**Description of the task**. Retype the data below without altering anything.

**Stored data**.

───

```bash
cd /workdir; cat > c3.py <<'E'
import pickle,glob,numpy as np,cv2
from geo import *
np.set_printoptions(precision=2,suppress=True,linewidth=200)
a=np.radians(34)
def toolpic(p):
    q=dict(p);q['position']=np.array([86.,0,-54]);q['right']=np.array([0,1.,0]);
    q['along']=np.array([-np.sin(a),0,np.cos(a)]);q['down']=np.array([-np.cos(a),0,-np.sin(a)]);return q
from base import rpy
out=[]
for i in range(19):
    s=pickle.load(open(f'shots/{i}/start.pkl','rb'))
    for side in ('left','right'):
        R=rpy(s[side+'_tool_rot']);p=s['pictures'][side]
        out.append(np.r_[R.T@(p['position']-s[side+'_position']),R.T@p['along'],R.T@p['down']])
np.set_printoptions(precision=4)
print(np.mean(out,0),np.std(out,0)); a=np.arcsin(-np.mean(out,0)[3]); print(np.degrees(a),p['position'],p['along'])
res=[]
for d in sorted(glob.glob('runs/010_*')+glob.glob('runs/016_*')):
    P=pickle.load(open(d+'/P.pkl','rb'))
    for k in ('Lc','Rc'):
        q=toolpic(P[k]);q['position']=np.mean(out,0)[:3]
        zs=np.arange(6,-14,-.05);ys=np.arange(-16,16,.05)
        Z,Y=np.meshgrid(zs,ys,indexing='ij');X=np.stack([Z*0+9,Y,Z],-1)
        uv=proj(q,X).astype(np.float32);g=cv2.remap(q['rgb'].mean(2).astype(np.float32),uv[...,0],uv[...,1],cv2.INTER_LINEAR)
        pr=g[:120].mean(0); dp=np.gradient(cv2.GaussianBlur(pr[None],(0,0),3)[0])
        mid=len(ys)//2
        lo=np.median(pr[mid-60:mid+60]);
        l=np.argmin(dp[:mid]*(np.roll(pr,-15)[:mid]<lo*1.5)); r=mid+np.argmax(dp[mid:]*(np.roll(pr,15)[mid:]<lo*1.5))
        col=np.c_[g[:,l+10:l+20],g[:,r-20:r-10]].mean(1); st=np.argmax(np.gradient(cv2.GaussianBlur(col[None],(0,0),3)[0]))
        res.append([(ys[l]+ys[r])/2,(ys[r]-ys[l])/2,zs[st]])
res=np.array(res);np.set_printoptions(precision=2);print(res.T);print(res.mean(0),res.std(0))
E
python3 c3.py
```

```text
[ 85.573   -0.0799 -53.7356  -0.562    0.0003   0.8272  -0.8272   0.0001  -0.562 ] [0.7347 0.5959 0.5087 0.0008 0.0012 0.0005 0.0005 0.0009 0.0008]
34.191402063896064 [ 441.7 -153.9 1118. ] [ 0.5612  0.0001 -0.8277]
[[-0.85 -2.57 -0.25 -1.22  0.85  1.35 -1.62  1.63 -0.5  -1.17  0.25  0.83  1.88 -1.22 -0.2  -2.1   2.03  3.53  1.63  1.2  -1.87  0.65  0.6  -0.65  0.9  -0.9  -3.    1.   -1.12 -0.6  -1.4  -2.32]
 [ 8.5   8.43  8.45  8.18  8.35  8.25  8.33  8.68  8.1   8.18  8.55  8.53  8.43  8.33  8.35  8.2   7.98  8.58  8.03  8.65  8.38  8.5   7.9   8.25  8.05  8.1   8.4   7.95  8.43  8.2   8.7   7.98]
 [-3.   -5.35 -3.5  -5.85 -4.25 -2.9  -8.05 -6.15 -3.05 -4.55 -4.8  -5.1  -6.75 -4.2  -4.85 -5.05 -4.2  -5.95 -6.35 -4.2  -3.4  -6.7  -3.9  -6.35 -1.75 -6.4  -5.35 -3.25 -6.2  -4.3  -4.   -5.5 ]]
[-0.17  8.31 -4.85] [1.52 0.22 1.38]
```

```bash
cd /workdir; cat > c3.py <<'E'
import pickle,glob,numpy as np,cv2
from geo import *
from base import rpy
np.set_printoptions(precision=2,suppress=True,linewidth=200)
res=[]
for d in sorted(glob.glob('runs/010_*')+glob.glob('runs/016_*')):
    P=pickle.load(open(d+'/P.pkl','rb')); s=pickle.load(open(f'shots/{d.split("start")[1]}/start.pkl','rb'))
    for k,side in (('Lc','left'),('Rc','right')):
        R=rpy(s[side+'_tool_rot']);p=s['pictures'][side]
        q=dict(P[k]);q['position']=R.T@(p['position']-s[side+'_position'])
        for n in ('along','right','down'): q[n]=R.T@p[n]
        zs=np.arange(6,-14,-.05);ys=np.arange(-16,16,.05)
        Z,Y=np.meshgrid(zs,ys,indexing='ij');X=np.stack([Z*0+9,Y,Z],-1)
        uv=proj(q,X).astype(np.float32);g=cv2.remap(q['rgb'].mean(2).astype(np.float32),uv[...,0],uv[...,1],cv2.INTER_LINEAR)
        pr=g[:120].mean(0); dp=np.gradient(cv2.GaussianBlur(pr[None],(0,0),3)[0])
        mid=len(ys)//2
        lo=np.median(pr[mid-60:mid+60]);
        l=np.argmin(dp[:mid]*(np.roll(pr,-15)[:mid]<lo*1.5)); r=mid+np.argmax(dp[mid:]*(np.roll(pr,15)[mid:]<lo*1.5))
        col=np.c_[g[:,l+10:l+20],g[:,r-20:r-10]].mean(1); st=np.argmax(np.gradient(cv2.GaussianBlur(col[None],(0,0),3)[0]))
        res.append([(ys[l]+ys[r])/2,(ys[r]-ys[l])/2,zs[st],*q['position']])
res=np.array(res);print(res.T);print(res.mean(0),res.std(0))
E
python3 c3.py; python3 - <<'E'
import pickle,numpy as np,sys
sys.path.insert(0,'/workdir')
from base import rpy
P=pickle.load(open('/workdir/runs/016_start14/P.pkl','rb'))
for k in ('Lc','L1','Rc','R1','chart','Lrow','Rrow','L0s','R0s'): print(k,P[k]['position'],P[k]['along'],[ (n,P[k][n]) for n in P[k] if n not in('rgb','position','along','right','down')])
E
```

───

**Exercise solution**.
```bash
cd /workdir; cat > c3.py <<'E'
import pickle,glob,numpy as np,cv2
from geo import *
np.set_printoptions(precision=2,suppress=True,linewidth=200)
a=np.radians(34)
def toolpic(p):
    q=dict(p);q['position']=np.array([86.,0,-54]);q['right']=np.array([0,1.,0]);
    q['along']=np.array([-np.sin(a),0,np.cos(a)]);q['down']=np.array([-np.cos(a),0,-np.sin(a)]);return q
from base import rpy
out=[]
for i in range(19):
    s=pickle.load(open(f'shots/{i}/start.pkl','rb'))
    for side in ('left','right'):
        R=rpy(s[side+'_tool_rot']);p=s['pictures'][side]
        out.append(np.r_[R.T@(p['position']-s[side+'_position']),R.T@p['along'],R.T@p['down']])
np.set_printoptions(precision=4)
print(np.mean(out,0),np.std(out,0)); a=np.arcsin(-np.mean(out,0)[3]); print(np.degrees(a),p['position'],p['along'])
res=[]
for d in sorted(glob.glob('runs/010_*')+glob.glob('runs/016_*')):
    P=pickle.load(open(d+'/P.pkl','rb'))
    for k in ('Lc','Rc'):
        q=toolpic(P[k]);q['position']=np.mean(out,0)[:3]
        zs=np.arange(6,-14,-.05);ys=np.arange(-16,16,.05)
        Z,Y=np.meshgrid(zs,ys,indexing='ij');X=np.stack([Z*0+9,Y,Z],-1)
        uv=proj(q,X).astype(np.float32);g=cv2.remap(q['rgb'].mean(2).astype(np.float32),uv[...,0],uv[...,1],cv2.INTER_LINEAR)
        pr=g[:120].mean(0); dp=np.gradient(cv2.GaussianBlur(pr[None],(0,0),3)[0])
        mid=len(ys)//2
        lo=np.median(pr[mid-60:mid+60]);
        l=np.argmin(dp[:mid]*(np.roll(pr,-15)[:mid]<lo*1.5)); r=mid+np.argmax(dp[mid:]*(np.roll(pr,15)[mid:]<lo*1.5))
        col=np.c_[g[:,l+10:l+20],g[:,r-20:r-10]].mean(1); st=np.argmax(np.gradient(cv2.GaussianBlur(col[None],(0,0),3)[0]))
        res.append([(ys[l]+ys[r])/2,(ys[r]-ys[l])/2,zs[st]])
res=np.array(res);np.set_printoptions(precision=2);print(res.T);print(res.mean(0),res.std(0))
E
python3 c3.py
```

```text
[ 85.573   -0.0799 -53.7356  -0.562    0.0003   0.8272  -0.8272   0.0001  -0.562 ] [0.7347 0.5959 0.5087 0.0008 0.0012 0.0005 0.0005 0.0009 0.0008]
34.191402063896064 [ 441.7 -153.9 1118. ] [ 0.5612  0.0001 -0.8277]
[[-0.85 -2.57 -0.25 -1.22  0.85  1.35 -1.62  1.63 -0.5  -1.17  0.25  0.83  1.88 -1.22 -0.2  -2.1   2.03  3.53  1.63  1.2  -1.87  0.65  0.6  -0.65  0.9  -0.9  -3.    1.   -1.12 -0.6  -1.4  -2.32]
 [ 8.5   8.43  8.45  8.18  8.35  8.25  8.33  8.68  8.1   8.18  8.55  8.53  8.43  8.33  8.35  8.2   7.98  8.58  8.03  8.65  8.38  8.5   7.9   8.25  8.05  8.1   8.4   7.95  8.43  8.2   8.7   7.98]
 [-3.   -5.35 -3.5  -5.85 -4.25 -2.9  -8.05 -6.15 -3.05 -4.55 -4.8  -5.1  -6.75 -4.2  -4.85 -5.05 -4.2  -5.95 -6.35 -4.2  -3.4  -6.7  -3.9  -6.35 -1.75 -6.4  -5.35 -3.25 -6.2  -4.3  -4.   -5.5 ]]
[-0.17  8.31 -4.85] [1.52 0.22 1.38]
```

```bash
cd /workdir; cat > c3.py <<'E'
import pickle,glob,numpy as np,cv2
from geo import *
from base import rpy
np.set_printoptions(precision=2,suppress=True,linewidth=200)
res=[]
for d in sorted(glob.glob('runs/010_*')+glob.glob('runs/016_*')):
    P=pickle.load(open(d+'/P.pkl','rb')); s=pickle.load(open(f'shots/{d.split("start")[1]}/start.pkl','rb'))
    for k,side in (('Lc','left'),('Rc','right')):
        R=rpy(s[side+'_tool_rot']);p=s['pictures'][side]
        q=dict(P[k]);q['position']=R.T@(p['position']-s[side+'_position'])
        for n in ('along','right','down'): q[n]=R.T@p[n]
        zs=np.arange(6,-14,-.05);ys=np.arange(-16,16,.05)
        Z,Y=np.meshgrid(zs,ys,indexing='ij');X=np.stack([Z*0+9,Y,Z],-1)
        uv=proj(q,X).astype(np.float32);g=cv2.remap(q['rgb'].mean(2).astype(np.float32),uv[...,0],uv[...,1],cv2.INTER_LINEAR)
        pr=g[:120].mean(0); dp=np.gradient(cv2.GaussianBlur(pr[None],(0,0),3)[0])
        mid=len(ys)//2
        lo=np.median(pr[mid-60:mid+60]);
        l=np.argmin(dp[:mid]*(np.roll(pr,-15)[:mid]<lo*1.5)); r=mid+np.argmax(dp[mid:]*(np.roll(pr,15)[mid:]<lo*1.5))
        col=np.c_[g[:,l+10:l+20],g[:,r-20:r-10]].mean(1); st=np.argmax(np.gradient(cv2.GaussianBlur(col[None],(0,0),3)[0]))
        res.append([(ys[l]+ys[r])/2,(ys[r]-ys[l])/2,zs[st],*q['position']])
res=np.array(res);print(res.T);print(res.mean(0),res.std(0))
E
python3 c3.py; python3 - <<'E'
import pickle,numpy as np,sys
sys.path.insert(0,'/workdir')
from base import rpy
P=pickle.load(open('/workdir/runs/016_start14/P.pkl','rb'))
for k in ('Lc','L1','Rc','R1','chart','Lrow','Rrow','L0s','R0s'): print(k,P[k]['position'],P[k]['along'],[ (n,P[k][n]) for n in P[k] if n not in('rgb','position','along','right','down')])
E
```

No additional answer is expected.